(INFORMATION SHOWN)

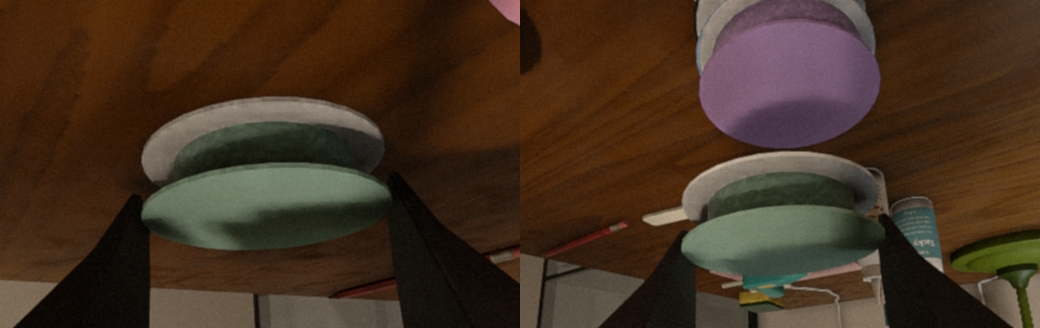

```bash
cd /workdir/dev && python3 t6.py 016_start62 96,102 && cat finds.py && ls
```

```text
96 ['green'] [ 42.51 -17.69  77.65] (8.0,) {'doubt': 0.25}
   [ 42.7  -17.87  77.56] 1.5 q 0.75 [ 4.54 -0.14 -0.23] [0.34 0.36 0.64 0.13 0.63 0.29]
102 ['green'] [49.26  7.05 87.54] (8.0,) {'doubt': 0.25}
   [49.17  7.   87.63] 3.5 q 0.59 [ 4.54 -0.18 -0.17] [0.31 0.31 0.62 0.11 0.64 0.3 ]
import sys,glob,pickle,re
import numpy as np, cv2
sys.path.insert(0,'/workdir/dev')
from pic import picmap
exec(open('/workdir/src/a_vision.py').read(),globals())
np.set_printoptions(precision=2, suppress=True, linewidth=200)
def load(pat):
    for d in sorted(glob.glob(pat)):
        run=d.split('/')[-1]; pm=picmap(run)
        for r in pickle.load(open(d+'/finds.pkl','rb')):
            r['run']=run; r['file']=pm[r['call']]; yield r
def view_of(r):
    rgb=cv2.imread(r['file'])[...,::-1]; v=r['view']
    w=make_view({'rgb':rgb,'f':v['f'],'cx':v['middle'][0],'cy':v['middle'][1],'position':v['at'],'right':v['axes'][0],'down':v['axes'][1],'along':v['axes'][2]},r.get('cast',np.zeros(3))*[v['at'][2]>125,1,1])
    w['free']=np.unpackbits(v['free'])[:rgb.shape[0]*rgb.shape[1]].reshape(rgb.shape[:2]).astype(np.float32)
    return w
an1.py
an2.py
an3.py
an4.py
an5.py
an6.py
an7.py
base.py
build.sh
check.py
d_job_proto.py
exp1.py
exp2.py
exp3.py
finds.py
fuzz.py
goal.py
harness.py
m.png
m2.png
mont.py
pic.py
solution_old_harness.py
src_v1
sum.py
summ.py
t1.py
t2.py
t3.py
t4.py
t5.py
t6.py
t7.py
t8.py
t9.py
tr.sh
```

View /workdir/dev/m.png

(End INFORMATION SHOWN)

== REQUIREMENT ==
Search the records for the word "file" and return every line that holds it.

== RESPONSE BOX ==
            r['run']=run; r['file']=pm[r['call']]; yield r
    rgb=cv2.imread(r['file'])[...,::-1]; v=r['view']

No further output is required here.